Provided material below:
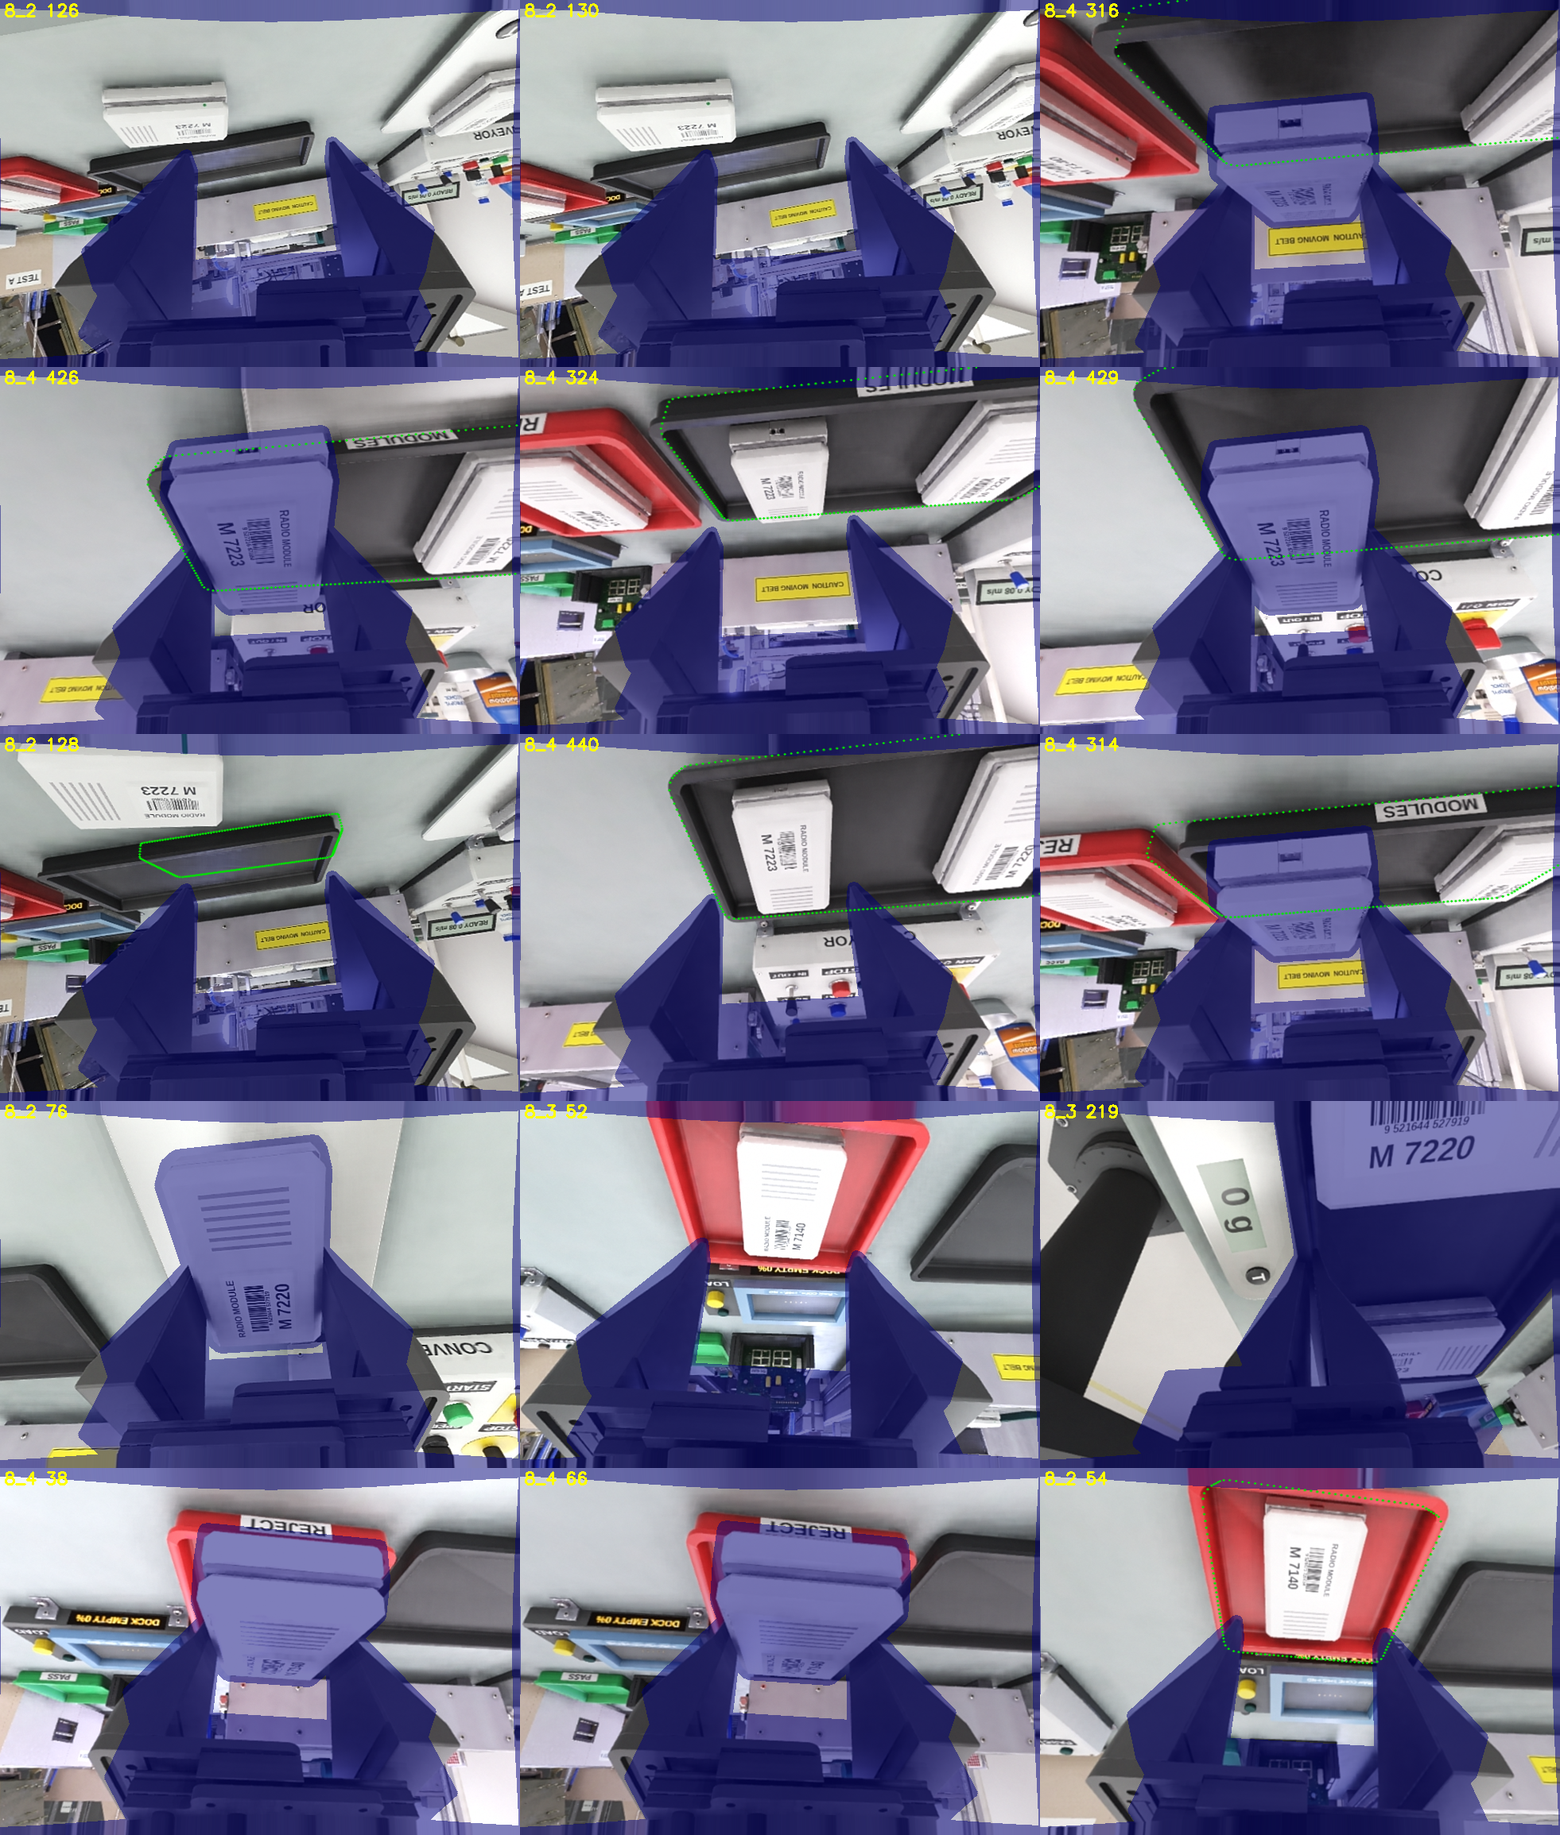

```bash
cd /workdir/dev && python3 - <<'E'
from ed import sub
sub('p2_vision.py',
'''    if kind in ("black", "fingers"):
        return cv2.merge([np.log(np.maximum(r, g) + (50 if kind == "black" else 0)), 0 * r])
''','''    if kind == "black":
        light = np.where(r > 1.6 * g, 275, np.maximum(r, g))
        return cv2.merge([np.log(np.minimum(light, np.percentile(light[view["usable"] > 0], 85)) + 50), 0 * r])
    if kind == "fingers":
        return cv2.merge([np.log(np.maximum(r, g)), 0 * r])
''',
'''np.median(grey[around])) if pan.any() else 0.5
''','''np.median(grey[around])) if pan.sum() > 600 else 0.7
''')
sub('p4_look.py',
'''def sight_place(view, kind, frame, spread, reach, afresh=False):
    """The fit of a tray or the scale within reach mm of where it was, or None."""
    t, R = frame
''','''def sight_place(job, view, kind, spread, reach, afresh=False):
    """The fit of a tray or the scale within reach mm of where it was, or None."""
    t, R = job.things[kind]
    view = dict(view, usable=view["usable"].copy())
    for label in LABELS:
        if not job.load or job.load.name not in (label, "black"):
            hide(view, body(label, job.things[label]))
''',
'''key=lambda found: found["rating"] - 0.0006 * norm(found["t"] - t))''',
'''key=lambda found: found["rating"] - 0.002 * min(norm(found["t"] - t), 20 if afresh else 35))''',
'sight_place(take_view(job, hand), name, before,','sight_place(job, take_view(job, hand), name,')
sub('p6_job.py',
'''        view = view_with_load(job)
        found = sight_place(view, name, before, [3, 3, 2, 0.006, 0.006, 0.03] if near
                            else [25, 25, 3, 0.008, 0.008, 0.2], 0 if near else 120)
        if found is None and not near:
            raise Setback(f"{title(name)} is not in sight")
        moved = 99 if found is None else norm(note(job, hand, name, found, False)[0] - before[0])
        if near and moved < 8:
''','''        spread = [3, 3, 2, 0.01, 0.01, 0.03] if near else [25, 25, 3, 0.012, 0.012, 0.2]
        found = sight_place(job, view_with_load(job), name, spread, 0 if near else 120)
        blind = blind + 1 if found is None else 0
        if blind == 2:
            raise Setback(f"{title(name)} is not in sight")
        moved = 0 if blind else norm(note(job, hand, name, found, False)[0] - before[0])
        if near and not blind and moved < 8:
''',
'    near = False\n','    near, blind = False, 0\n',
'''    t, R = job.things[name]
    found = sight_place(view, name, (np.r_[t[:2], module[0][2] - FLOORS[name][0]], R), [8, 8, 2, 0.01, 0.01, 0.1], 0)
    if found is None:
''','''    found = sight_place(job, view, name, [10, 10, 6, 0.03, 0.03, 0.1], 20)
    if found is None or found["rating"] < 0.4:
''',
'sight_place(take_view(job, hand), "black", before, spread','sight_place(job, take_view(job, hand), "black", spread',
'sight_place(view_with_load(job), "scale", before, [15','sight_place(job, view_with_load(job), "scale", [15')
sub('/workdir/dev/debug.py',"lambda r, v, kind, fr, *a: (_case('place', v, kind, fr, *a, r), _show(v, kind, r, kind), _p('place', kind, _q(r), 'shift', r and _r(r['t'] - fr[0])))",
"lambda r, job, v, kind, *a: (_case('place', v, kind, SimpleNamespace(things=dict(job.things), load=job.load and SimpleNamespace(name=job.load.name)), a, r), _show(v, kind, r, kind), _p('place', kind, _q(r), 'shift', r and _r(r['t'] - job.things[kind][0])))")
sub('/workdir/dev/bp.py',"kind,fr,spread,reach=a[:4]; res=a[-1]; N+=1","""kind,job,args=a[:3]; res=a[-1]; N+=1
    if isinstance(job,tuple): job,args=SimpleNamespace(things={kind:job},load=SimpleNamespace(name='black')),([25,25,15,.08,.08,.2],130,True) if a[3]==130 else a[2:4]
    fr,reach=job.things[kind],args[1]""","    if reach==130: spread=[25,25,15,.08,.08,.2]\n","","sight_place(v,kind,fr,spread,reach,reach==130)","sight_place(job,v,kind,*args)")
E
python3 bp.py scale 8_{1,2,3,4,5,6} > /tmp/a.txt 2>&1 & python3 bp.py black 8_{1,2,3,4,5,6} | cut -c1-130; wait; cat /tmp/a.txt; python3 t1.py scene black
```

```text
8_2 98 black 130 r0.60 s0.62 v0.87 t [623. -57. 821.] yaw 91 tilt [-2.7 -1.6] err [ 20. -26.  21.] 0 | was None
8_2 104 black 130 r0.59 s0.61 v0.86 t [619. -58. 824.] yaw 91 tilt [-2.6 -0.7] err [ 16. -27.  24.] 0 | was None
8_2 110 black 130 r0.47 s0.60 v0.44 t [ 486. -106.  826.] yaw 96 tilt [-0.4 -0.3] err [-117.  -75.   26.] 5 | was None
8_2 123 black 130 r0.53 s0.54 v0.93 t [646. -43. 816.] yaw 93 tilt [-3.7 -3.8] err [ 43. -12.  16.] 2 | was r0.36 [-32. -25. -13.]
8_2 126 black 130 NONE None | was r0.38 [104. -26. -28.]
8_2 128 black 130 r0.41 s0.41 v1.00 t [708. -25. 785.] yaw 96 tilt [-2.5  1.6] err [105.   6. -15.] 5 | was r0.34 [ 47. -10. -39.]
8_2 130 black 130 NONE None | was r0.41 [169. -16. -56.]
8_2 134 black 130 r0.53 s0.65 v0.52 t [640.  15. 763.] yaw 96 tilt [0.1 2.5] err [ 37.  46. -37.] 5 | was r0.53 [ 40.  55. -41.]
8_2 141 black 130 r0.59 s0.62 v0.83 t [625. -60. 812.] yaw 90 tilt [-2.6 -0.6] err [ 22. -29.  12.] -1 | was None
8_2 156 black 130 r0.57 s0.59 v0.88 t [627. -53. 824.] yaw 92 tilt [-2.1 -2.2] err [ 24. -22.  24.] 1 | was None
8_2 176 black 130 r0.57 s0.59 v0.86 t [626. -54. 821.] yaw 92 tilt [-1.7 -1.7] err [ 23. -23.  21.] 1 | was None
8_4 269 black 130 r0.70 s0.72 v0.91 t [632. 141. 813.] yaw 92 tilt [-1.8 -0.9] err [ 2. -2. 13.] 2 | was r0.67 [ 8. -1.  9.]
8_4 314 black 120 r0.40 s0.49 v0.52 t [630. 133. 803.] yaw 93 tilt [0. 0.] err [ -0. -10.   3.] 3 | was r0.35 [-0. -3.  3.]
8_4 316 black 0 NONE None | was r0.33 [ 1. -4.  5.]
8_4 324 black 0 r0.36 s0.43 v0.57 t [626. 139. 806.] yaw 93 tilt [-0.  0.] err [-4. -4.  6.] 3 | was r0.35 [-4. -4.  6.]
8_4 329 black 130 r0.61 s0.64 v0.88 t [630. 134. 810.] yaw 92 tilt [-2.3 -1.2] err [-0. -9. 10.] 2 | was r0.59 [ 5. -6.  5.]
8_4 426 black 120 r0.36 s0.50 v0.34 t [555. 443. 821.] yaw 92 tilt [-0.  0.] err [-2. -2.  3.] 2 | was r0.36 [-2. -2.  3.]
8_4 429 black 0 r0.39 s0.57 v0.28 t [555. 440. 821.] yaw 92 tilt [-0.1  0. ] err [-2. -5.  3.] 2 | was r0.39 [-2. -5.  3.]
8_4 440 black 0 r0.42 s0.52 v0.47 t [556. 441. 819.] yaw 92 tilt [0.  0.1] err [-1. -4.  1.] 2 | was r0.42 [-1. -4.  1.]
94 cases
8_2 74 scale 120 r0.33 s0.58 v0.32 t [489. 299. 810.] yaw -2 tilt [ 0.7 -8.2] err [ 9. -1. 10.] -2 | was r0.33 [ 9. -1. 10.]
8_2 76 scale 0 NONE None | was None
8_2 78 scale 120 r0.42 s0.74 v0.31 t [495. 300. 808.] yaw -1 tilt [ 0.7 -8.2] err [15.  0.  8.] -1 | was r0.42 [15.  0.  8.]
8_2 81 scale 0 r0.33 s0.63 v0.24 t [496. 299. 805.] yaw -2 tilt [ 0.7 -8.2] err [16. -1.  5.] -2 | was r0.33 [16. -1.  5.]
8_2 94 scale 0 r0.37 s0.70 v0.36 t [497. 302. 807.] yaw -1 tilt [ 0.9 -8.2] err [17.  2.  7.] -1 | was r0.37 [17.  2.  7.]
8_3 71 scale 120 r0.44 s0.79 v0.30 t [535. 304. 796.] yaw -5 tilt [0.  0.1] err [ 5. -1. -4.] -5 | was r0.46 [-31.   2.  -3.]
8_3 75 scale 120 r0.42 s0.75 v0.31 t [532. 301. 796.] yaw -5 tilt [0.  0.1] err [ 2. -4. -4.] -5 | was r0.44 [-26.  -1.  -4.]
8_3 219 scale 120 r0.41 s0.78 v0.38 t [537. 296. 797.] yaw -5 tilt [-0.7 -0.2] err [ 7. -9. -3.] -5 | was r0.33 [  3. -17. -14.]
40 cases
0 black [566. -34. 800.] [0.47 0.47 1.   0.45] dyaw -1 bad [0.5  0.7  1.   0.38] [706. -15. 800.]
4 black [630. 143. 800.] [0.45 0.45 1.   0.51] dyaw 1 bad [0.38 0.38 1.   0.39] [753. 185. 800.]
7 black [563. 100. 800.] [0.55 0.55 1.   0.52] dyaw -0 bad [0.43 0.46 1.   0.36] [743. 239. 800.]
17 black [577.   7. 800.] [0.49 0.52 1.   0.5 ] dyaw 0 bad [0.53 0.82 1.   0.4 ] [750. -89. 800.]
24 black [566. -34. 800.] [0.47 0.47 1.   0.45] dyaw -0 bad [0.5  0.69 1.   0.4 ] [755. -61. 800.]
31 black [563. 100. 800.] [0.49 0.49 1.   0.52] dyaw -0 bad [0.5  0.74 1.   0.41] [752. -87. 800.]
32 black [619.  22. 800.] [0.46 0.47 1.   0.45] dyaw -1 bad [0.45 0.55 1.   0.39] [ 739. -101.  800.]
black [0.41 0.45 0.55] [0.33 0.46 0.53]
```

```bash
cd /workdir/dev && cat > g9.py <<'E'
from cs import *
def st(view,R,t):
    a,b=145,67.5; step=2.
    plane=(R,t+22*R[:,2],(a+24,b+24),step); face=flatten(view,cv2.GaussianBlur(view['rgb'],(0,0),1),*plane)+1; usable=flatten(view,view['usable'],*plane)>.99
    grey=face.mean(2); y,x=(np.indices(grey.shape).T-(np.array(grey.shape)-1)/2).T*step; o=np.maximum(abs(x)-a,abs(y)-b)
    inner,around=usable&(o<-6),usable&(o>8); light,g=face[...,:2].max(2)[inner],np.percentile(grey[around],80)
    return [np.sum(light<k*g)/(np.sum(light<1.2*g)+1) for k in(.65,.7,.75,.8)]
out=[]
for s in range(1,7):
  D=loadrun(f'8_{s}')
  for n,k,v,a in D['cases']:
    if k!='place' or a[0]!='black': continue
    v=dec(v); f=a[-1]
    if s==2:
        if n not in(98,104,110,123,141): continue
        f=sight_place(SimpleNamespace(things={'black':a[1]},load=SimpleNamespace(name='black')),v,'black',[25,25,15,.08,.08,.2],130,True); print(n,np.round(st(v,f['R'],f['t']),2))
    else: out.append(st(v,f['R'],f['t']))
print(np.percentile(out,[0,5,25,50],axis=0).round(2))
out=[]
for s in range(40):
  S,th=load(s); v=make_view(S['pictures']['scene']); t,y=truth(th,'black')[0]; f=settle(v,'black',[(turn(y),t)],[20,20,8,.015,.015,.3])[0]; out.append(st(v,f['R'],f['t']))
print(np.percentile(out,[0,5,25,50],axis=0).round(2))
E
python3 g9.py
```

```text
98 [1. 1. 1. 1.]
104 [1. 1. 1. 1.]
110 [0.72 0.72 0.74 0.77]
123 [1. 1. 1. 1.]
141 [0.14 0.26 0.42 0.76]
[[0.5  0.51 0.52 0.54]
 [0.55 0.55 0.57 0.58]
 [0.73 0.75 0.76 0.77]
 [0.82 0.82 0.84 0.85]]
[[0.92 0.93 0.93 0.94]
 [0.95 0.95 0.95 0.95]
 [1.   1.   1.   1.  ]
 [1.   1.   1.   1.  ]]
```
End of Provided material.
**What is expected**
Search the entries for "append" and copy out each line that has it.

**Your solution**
    else: out.append(st(v,f['R'],f['t']))
  S,th=load(s); v=make_view(S['pictures']['scene']); t,y=truth(th,'black')[0]; f=settle(v,'black',[(turn(y),t)],[20,20,8,.015,.015,.3])[0]; out.append(st(v,f['R'],f['t']))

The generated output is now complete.